Художник М. Улановский окружил игровую площадку полукольцом глухого забора. А над забором, на живописном заднике во всю сцену, сходятся в зените как бы увиденные с самой нижней точки роскошные купы деревьев, аккуратные маковки церквей, островерхие шатры стройных колоколен. Декорация рождает ощущение, что персонажи копошатся на дне глубокого колодца, а еще вернее — оврага или ямы. Похоже, что художник и режиссер отталкивались в декорационном решении спектакля именно от этих образов, подсказавших в свое время Чехову и Куприну названия их произведений — "В овраге", "Яма". Природа и красота недоступны "варварам". И сад, и праздничный стол во всю ширь сцены, и гостиная в доме Богаевской, у крыльца которого в финале застрелится Надежда Монахова, — все уместится в непроницаемой ограде. Забор кладет пределы этому миру и именно поэтому придает всему на сцене происходящему характер широкого и зримого обобщения: через часть познается целое, городок Верхополье тоже осколок громадного зеркала жизни.
Когда жители Верхополья двигались по сцене сначала в одну сторону— навстречу таинственным пришельцам, затем в обратном направлении — в благоговейном испуге перед ними, то в этой причудливой смеси любопытства и опаски со всей очевидностью прозвучала одна черта, режиссером особо выделенная: неполная достоверность слов, действий, поведения в целом. Исподволь складывалось впечатление, что все эти взбудораженные обыватели хотят скрыть какую-то неприглядную правду о себе, о своей жизни. Цыганов со свойственным ему цинизмом парадоксально сформулировал свое ощущение этой двойственности хозяев Верхополья как любезность истинных дикарей.
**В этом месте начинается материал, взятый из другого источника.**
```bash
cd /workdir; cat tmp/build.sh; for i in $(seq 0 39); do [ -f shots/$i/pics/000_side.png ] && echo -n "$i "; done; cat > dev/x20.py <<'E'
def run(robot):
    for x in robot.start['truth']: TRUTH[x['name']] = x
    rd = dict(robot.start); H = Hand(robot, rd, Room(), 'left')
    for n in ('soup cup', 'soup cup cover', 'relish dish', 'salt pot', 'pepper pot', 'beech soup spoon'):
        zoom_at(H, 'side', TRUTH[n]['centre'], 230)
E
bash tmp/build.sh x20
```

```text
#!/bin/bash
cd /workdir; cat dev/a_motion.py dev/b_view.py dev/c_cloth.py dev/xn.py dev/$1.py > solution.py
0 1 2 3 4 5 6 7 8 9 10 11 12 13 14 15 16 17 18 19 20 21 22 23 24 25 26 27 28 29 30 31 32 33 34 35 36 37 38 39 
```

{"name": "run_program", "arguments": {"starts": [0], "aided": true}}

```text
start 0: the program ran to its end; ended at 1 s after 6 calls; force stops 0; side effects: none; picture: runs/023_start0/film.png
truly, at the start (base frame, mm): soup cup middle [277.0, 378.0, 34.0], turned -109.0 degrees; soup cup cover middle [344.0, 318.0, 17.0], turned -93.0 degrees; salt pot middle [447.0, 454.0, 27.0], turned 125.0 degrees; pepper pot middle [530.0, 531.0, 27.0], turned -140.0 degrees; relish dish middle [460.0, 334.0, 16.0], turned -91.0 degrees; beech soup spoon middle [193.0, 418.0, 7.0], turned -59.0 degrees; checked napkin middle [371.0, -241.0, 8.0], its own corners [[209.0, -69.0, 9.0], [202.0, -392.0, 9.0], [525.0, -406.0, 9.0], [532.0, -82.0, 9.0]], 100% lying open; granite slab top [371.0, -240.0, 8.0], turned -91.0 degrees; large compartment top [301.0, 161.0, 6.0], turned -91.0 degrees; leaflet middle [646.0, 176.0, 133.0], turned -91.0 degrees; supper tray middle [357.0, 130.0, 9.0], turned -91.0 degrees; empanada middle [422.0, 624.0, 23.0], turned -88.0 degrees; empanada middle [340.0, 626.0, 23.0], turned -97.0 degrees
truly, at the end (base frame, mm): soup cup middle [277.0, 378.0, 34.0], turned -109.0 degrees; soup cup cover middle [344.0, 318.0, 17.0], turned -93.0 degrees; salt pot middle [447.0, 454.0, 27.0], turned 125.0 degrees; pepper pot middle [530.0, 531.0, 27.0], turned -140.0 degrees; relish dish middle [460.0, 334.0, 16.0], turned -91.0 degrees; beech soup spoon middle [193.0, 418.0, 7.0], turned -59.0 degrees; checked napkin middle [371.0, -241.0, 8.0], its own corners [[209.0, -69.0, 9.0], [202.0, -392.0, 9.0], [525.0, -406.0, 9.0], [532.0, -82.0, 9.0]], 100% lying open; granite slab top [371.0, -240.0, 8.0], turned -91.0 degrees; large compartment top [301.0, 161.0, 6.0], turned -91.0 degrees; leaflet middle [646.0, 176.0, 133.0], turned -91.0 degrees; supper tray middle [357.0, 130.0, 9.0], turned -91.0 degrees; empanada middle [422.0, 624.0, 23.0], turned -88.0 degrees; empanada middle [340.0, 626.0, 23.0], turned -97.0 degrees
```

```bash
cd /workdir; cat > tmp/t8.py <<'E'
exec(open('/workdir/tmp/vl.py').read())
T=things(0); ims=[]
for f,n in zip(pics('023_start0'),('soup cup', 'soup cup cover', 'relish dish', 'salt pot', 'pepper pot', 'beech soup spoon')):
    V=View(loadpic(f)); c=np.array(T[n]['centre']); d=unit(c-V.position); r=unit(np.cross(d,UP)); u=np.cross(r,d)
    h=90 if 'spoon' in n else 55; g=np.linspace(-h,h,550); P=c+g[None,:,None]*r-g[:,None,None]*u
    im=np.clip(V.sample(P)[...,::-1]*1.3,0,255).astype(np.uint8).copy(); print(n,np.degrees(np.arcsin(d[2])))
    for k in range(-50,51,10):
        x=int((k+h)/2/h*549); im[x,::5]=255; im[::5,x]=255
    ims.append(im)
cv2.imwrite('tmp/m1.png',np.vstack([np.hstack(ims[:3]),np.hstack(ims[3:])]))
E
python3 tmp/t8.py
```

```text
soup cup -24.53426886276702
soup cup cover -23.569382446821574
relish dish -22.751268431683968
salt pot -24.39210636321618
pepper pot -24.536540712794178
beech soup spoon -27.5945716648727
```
На сцене устанавливается атмосфера плохо скрытой фальши — зыбкая, неверная, не сводимая к чему-то конкретному и все-таки вполне реальная. Когда же Цыганов с распростертыми объятиями, с преувеличенно восторженным видом и даже вприпрыжку двинулся навстречу молодой Богаевской, когда Черкун намеренно грубо, однако с видом римского трибуна осадил Редозубова, то со сцены повеяло чем-то таким, что вряд ли признали бы за собой просвещенные господа инженеры: ординарной пошлостью, элементарным хамством. (В отличие от знаменитой постановки Г. Товстоногова, где "варварство" "железной" России и "деревянной" Руси выявлялось к финалу, здесь оно обнаруживается с самого начала.) В спектакле во внимание принимается не только то, что человек говорит и делает, но в большей степени то, что побуждает его говорить и действовать. Именно потому такой сокрушительной критике были подвергнуты здесь Черкун и Цыганов.
Внешне Черкун Л. Бакштаева напоминает разночинца середины прошлого века. Это сходство находит поддержку в демократизме манер, прямоте суждений, энергии. Однако чем явственней прямота героя перерастает в прямолинейность, а решительность — в грубость, чем очевиднее сила оборачивается нечуткостью, а определенность — мелочностью, тем более призрачным становится это сходство. Л. Бакштаев объясняет агрессивность своего героя мстительным желанием "посчитаться с людьми за прошлое". Над его незаурядной волей довлеет память о прошлых унижениях, его сила по существу своему бесчеловечна — разлученная с добротой, она становится опасной. Актер очень определенно строит образ, однако ему можно было бы пожелать большего разнообразия, свободы и гибкости в осуществлении замысла. Такой свободой в выявлении психологических качеств, емкостью сценического существования, при полнейшей отчетливости общего тона образа, отличается в спектакле Цыганов в исполнении Ю. Мажуги.
Цыганов — Ю. Мажуга не отстраняется от обитателей Верхополья, охотно вступает в общение с ними. Однако эта податливость, восприимчивость обманчивы: за ними нет живого интереса. Человечность и общительность Цыганова предупреждают неожиданность, ограждают покой от вторжения непрошенного. Цыганов подходит к людям с цинизмом все на свете испытавшего человека, которого ничто никогда уже не удивит. С плохо скрытой насмешкой, к месту и не к месту он поощрительно восклицает: "браво", "оригинально", "задорный юноша", "каков мужчина", "поздравляю!"— и после очередного приступа леденящего любопытства возвращается из "променада в жизнь", к собственной опустошенности. Для Цыганова жизнь проиграна давно и окончательно, никакая страсть не способна его оживить — Монахова отказывает ему в любви еще и поэтому.